1Johns Hopkins University School of Medicine, Baltimore, MD, USA, 2University of Pittsburgh Medical Center, Pittsburgh, PA, USA.

BACKGROUND:
Reconstructive transplantation represents a bona fide option for select patients with devastating tissue loss, which could better restore the appearance, anatomy, and function than any other conventional treatment currently available. Despite favorable outcomes, broad clinical application of reconstructive transplantation is limited by the potential side effects of chronic multidrug immunosuppression. We have developed a method of targeted immunomodulation utilizing donor bone marrow (BM) infusion combined with co-stimulation blockade in a preclinical model of complete MHC-mismatched swine heterotopic hind limb transplantation.
METHODS:
MGH miniature swine (n=24) underwent heterotopic hind limb transplantation containing intact vascularized BM and received a short course of 30 days of Tacrolimus monotherapy. Animals in BM infusion group received 60 million cells/Kg of whole unmodified BM. Group 1 (control) received no treatment. Group 2 received 30 days of Tacrolimus only; Group 3 received irradiation and Tacrolimus; Group 4 received irradiation, BM infusion and Tacrolimus; Group 5 received Tacrolimus and CTLA4-lg; and Group 6 received BM infusion, Tacrolimus and CTLA4Ig fusion protein.
RESULTS:
Microchimerism was established in all animals after BM cell infusion. Transplanted animals in Group 1 (Control) rejected the allograft 5 to 8 days after transplantation. Group 2 (Tacrolimus only) rejected the allograft (skin and muscle) 30-32 days after transplantation. Group 3 (Irradiation and Tacrolimus) rejected the allograft (skin and muscle) 35-37 days after transplantation. Group 4 (Irradiation, BM and Tacrolimus) rejected the skin portion of the allograft at 50, 52, and 53 days post-transplant. Remaining allograft components (muscle, bone, nerve, vessel) survived indefinitely. Group 5 (CTLA4Ig and Tacrolimus) animals demonstrated significantly prolonged muscle survival beyond 150 days post-transplant; the skin component survived past 150 days in 3 out of 5 animals (Figure 1). Skin and muscle histology in all long-term surviving animals were rejection-free (Figure 2). Group 6 (CTLA4Ig, BM and Tacrolimus) is currently in progress with rejection free survival beyond 140 days post-transplant in all animals.
CONCLUSIONS:
High-dose BM cell infusion results in stable levels of micro-chimerism.
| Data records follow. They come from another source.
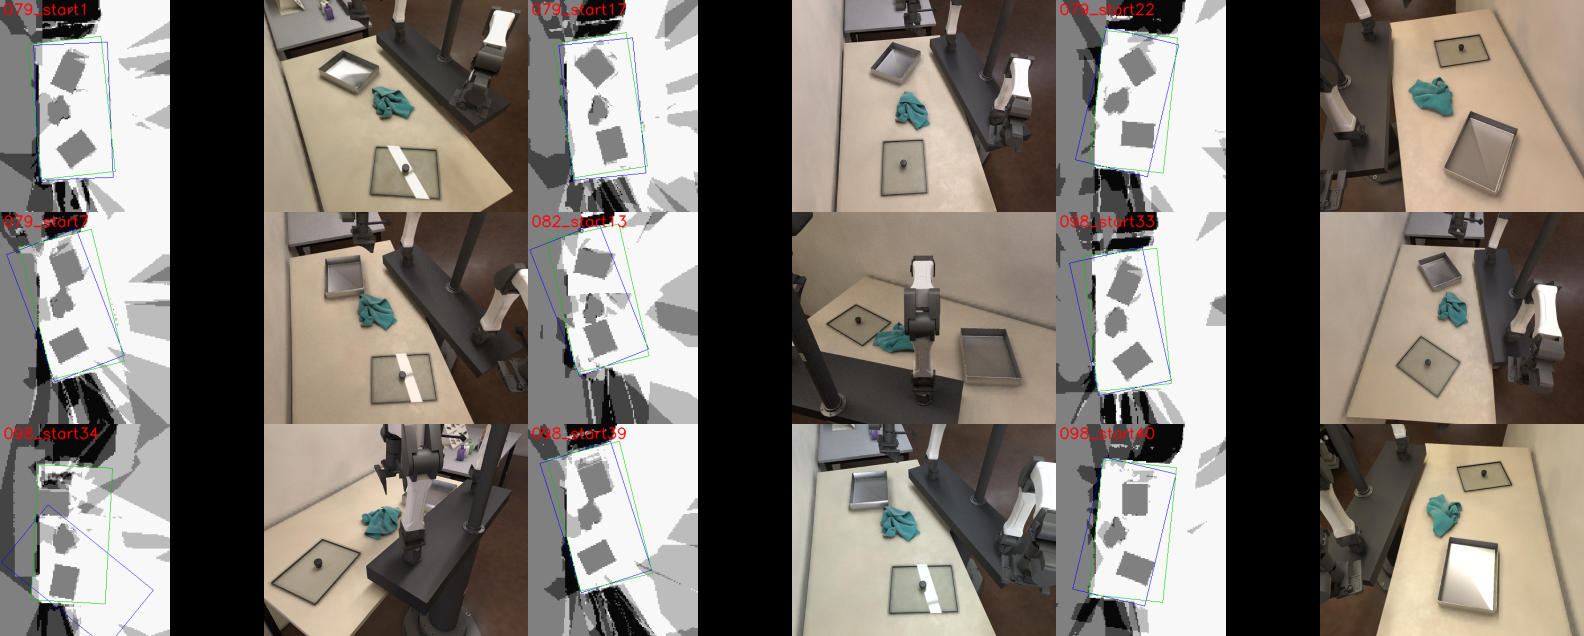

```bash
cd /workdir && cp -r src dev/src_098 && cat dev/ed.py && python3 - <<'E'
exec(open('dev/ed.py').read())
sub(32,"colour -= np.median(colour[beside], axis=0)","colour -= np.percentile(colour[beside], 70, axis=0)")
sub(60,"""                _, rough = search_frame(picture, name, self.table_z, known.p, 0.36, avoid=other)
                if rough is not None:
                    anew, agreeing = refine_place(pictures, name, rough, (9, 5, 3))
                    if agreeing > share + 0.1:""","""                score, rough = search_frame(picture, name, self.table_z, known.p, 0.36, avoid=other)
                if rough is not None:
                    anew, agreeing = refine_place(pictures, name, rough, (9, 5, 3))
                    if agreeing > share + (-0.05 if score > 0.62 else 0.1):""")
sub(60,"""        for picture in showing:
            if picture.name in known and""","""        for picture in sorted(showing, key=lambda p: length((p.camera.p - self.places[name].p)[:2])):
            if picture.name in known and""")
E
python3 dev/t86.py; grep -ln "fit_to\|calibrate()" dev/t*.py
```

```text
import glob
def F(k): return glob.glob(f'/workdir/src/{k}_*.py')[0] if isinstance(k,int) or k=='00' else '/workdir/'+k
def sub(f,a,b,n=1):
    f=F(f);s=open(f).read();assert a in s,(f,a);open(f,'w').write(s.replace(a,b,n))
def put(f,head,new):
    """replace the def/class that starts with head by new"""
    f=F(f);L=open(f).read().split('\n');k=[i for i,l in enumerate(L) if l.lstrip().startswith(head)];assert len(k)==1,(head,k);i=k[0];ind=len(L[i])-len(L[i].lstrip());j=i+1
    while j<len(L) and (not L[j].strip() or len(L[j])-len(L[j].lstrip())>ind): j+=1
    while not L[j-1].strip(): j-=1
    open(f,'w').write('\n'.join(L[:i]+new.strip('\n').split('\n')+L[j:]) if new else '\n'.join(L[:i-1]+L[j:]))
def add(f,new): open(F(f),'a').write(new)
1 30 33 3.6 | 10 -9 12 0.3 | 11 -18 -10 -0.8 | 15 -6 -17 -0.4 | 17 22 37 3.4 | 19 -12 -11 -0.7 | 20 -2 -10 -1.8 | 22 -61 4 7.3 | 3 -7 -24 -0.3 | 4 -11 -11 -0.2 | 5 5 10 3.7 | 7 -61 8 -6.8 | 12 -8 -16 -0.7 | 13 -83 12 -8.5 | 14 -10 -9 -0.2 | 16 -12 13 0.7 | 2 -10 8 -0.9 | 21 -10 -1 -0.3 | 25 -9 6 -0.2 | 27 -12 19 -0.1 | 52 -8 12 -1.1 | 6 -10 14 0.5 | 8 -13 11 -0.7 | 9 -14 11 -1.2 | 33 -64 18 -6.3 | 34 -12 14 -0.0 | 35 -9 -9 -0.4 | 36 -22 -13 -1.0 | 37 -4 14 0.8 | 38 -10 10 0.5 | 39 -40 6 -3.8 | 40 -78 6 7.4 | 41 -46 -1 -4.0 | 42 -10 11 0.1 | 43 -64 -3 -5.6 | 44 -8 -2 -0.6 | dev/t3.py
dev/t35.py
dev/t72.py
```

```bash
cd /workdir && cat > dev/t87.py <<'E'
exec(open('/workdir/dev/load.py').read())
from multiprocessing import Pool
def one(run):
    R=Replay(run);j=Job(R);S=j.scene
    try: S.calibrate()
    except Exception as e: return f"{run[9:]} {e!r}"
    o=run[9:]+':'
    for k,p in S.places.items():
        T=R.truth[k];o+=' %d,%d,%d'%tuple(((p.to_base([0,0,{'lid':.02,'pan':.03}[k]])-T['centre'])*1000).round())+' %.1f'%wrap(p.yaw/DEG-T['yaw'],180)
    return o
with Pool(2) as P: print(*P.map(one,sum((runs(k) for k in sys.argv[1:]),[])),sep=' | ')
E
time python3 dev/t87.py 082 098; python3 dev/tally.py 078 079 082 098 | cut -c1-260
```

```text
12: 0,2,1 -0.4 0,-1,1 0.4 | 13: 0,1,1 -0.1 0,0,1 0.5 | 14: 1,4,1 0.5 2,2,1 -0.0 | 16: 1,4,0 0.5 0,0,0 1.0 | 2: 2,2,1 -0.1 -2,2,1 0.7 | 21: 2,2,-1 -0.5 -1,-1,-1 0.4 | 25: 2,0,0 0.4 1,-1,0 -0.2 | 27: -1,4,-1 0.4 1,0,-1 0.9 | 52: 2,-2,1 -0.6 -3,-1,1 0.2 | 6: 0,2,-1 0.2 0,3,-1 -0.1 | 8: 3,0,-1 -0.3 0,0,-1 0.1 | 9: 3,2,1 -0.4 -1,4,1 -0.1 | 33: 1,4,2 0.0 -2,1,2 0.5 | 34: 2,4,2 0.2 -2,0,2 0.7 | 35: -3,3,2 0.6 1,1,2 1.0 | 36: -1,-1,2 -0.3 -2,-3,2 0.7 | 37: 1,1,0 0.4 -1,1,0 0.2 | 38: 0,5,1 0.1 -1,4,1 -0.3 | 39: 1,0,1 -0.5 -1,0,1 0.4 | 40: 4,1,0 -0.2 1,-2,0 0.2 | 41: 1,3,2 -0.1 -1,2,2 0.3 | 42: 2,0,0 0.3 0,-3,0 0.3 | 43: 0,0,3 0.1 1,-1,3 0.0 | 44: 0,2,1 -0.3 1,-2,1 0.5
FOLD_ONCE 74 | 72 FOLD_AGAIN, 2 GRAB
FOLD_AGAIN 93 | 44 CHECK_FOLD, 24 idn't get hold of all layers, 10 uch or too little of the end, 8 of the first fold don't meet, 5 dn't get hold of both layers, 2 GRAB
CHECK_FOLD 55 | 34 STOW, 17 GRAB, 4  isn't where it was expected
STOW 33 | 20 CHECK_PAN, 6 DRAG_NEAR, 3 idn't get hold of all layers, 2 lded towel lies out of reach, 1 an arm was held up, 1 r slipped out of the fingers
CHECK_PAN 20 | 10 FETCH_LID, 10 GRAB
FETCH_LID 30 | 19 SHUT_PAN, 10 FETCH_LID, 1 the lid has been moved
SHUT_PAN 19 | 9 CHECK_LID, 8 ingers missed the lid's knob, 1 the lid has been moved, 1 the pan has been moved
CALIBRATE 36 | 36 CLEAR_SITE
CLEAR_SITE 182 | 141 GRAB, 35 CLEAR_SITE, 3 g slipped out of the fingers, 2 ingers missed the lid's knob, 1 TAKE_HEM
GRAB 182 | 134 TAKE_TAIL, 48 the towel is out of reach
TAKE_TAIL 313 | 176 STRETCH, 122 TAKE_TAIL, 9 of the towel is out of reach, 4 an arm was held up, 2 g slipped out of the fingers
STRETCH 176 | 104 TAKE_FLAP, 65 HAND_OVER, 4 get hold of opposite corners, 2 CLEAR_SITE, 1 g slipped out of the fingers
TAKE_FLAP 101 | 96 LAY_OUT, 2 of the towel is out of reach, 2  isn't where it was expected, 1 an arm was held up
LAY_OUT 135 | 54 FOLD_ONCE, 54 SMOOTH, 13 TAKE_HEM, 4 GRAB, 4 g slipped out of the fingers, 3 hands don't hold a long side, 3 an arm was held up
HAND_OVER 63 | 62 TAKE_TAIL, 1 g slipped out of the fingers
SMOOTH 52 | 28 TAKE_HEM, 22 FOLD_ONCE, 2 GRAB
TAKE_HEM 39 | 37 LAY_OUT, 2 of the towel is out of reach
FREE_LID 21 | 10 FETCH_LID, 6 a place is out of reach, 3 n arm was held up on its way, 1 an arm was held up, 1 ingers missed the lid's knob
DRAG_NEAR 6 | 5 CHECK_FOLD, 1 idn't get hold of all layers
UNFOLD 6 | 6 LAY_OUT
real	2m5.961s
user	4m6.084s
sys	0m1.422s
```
The addition of co-stimulatory blockade (CTLA4Ig) enabled us to optimize induction therapy, further reduce maintenance immunosuppression, and indefinitely prolong graft survival. Such targeted immunomodulatory protocols that combine BM cell-based strategies and biologics might facilitate immune tolerance and eliminate the need for multi-drug immunosuppression to maintain graft survival after VCA.